Pedro B. Martins
1. Sempre que se discute o crescimento vertiginoso dos índices de violência nas grandes cidades, hoje a maior preocupação de metade dos brasileiros, segundo recentes pesquisas, omite-se outra questão crucial que está entre as origens do problema. Não há como se falar em segurança sem fazer uma análise crítica da expansão das favelas, áreas onde a criminalidade, na ausência do Estado, germina e se fortalece. Aparentemente, uma boa dose de demagogia _ ou injustificado otimismo _ tem obscurecido a visão de políticos, sociólogos e urbanistas, impedindo uma abordagem mais realista e pragmática do assunto.
2. Alguns programas, como o Favela-Bairro, têm sido implementados com relativo sucesso, promovendo a melhoria das condições de vida de algumas das principais comunidades da cidade. Mas, ainda que possam significar melhorias sanitárias, sociais e ambientais, tais políticas são incapazes de solucionar o problema de forma definitiva e, apesar dos esforços dos profissionais envolvidos, funcionam como mero paliativo. Até porque jamais haverá programas suficientes para acompanhar o ritmo de expansão dessas áreas.
3. Ou seja, por melhor que sejam as intenções de sociólogos e urbanistas, pode-se prever um eterno déficit entre esses projetos e o aumento dessas comunidades, com prejuízo não somente para suas populações, que continuarão a ser mal atendidas em serviços essenciais, como saneamento básico, como para toda a sociedade, que estará a cada dia mais vulnerável.
4. O chamado Poder Paralelo tem-se fortalecido na medida exata em que se multiplicam essas áreas. A falta de policiamento, agravada pela dificuldade de acesso, mantém as quadrilhas organizadas a salvo da Lei. Neste contexto, as favelas são verdadeiros conclaves urbanos, onde o crime se mantém encastelado. Demagogia e, se for o caso, ingenuidade à parte, a questão é simples. O problema das favelas pode até ser remediado pelo Favela-Bairro e seus similares, ainda que não na velocidade e medida desejadas. Já o crescimento das favelas, este é irremediavelmente um problema de polícia. Trata-se de aplicar a Lei.

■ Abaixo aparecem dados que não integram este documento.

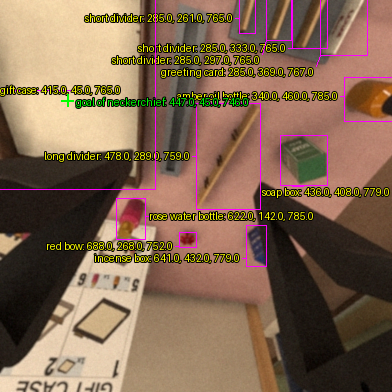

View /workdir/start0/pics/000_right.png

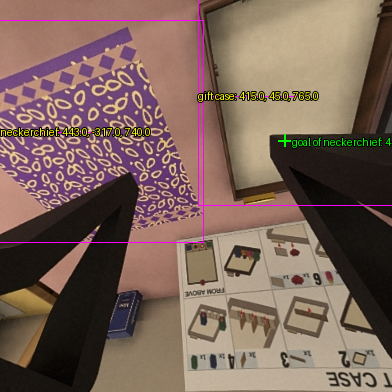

5. Diante da crescente ousadia do crime organizado, que impõe suas próprias regras, vale a pena frisar, para que ninguém duvide: a coerção continua a ser monopólio exclusivo do Estado. Não se trata de faculdade, como as omissões evidenciadas em nosso dia-a-dia possam nos fazer crer. É dever. Portanto, é inadmissível que o Poder Público assista impávido ao avassalador avanço das favelas sobre nossos morros, em ostensivo desrespeito às posturas municipais, sem tomar medidas para reverter o quadro.
6. A expansão da Rocinha parece ser o caso mais notório. Em poucos anos, a favela se multiplicou, devorou uma larga faixa de Mata Atlântica em área de proteção ambiental _ e, portanto, supostamente protegida por lei _ e chegou à Gávea, provocando uma triste e indesejável mudança na paisagem da cidade. É inevitável imaginar como ficará, em poucos anos, os maciços do Sumaré e do Corcovado cobertos por favelas, ou a Floresta da Tijuca simplesmente devastada pela expansão desordenada. Pois é neste sentido que caminhamos. Provavelmente nossos governantes deixarão que isto ocorra para então estabelecer programas reparadores. Afinal, as favelas são sempre uma excelente desculpa para o exercício do assistencialismo.
7. Infelizmente, uma visão poética de que essas áreas podem ser transformadas em locais aprazíveis para se viver ainda predomina em certos setores da sociedade, encorajada por um discurso falacioso ou pouco realista. Mas convenhamos: nem a custo de muito dinheiro público e boa dose de vontade política, ambos produtos escassos no Brasil, isto seria possível. Muito mais razoável seria impedir que as favelas se proliferem e investir em planejamento urbano e política habitacional _ artigos igualmente em falta no país. Não se trata de ser contra o favelado. A idéia é justamente a oposta: obrigar o Estado a instituir políticas urbanas que permitam a todos os cidadãos _ e não apenas a uma minoria _ viver em condições dignas.
8. Enquanto isto não ocorre, bem intencionados urbanistas e sociólogos continuarão a elaborar programas e projetos “salvadores”, num eterno trabalho de Sísifo, o personagem mitológico que empurra pedra morro acima, a vê rolar morro abaixo e retoma indefinidamente a tarefa, sem qualquer sucesso.